Sony Microsoft’s fight for Activision is a full-fledged circus

Sony executive Jim Ryan discusses PlayStation's success on stage in Las Vegas.

photo: Alex Wang (Getty Images)

Over a year after it was first announced, Microsoft’s $69 billion deal with Activision Blizzard is under scrutiny from regulators. It still seems to be creeps towards its unstoppable endbut things get very messy and incredibly silly in the process.

The latest stunt? Activision’s chief communications officer accused Sony Interactive Entertainment CEO Jim Ryan of refusing to even consider a valid agreement call of Duty on PlayStation for 10 years, apparently hoping to sabotage the greatest tech merger in history.

“I don’t want a new one call of Duty Deal,” Ryan reportedly said at a closed meeting in Brussels, Belgium last month. “I want to block your merger.”

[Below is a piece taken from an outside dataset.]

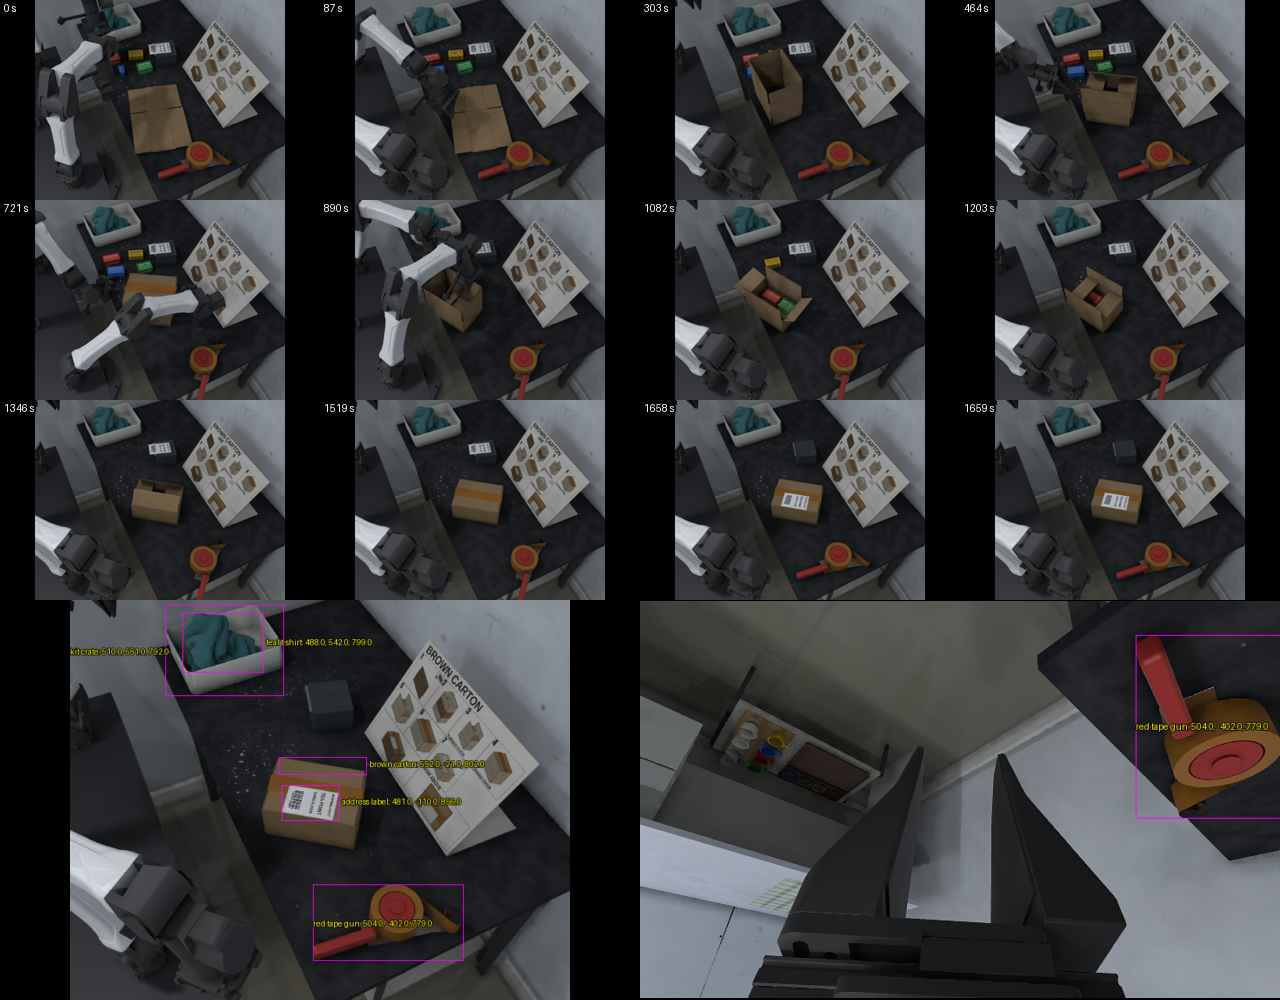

So says Activision’s Lulu Cheng Meservey, who you may remember from previous Twitter threads like Elon Musk critics don’t have to apply (which was recently deleted), Unions are actually badAnd “Sony is “the first of us”.‘ Answering a follow-up question from The edgeTom Warren confirmed that the comment was made on February 21, the day Microsoft and Sony met In camera hearings with EU regulators.

The comment, which Sony has yet to confirm or deny, is both blatant and an unusual breach of hypersecrecy regarding what has become standard practice in the video game industry. Phil Spencer, CEO of Microsoft Gaming pushed open the door last fall when he told it The edge that his company had previously made a proposal to Sony to extend his current contract call of Duty to PlayStation. “I had no intention of commenting on what I took to be a private business discussion,” Ryan replied at the time. Meservey’s tweet yesterday was the equivalent of kicking down that door.

Continue reading: Everything that happened in the Microsoft Activision merger saga

It’s also just the latest move in a preposterous game by two tech giants vying for their position in the global gaming market by attempting to work the arbiters. The British Competition and Markets Authority, which Microsoft is accused of to be in Sony’s pocketsuggested last month to just buy every part of Activision Blizzard except that call of Duty one.

Microsoft recently responded with proposed deals to bring the blockbuster franchise to Switch and keep it on PlayStation at least 10 years. Sony countered that nothing could be stopped call of Duty from being more buggy on PlayStation than Xbox if Microsoft owns it. said microsoft well uh. Activision Blizzard CEO Bobby Kotick said the UK would “death valleyy” if it messes up the deal.

Meanwhile in the EU, Reuters recently reported that Microsoft seems poised to prevail while in the US the Federal Trade Commission still is prepares its antitrust lawsuit this appears to be designed more to extort concessions than to wreck the merger entirely. And in other big markets like Brazil, Microsoft has already established itself.

This entire process was insightful and useful in that it forced companies to reveal things they would never otherwise have, including Game Pass cannibalizes some sales on Xbox, and that Sony does not think Electronic Arts battlefield will ever really be able to compete with call of Duty. But it was also ridiculous Sideshow how much it’s about a single game and a few metrics like console market share.

Last years Modern Warfare II proved that the multiplayer shooter series remains incredibly popular and profitable. At the same time, video games have shown time and time again how foolhardy and dangerous it is to predict what gamers will want in five years. The Xbox 360 ate the PS3’s lunch. Sony returned the favor with the PS4. Everyone thought Nintendo would go out of business after the Wii U. The Switch is now the best it’s ever made. Hey wait, I have an idea. What if Microsoft just made the Switch 2 instead of Activision Blizzard?

Sony, Microsoft and Activision did not immediately respond to requests for comment.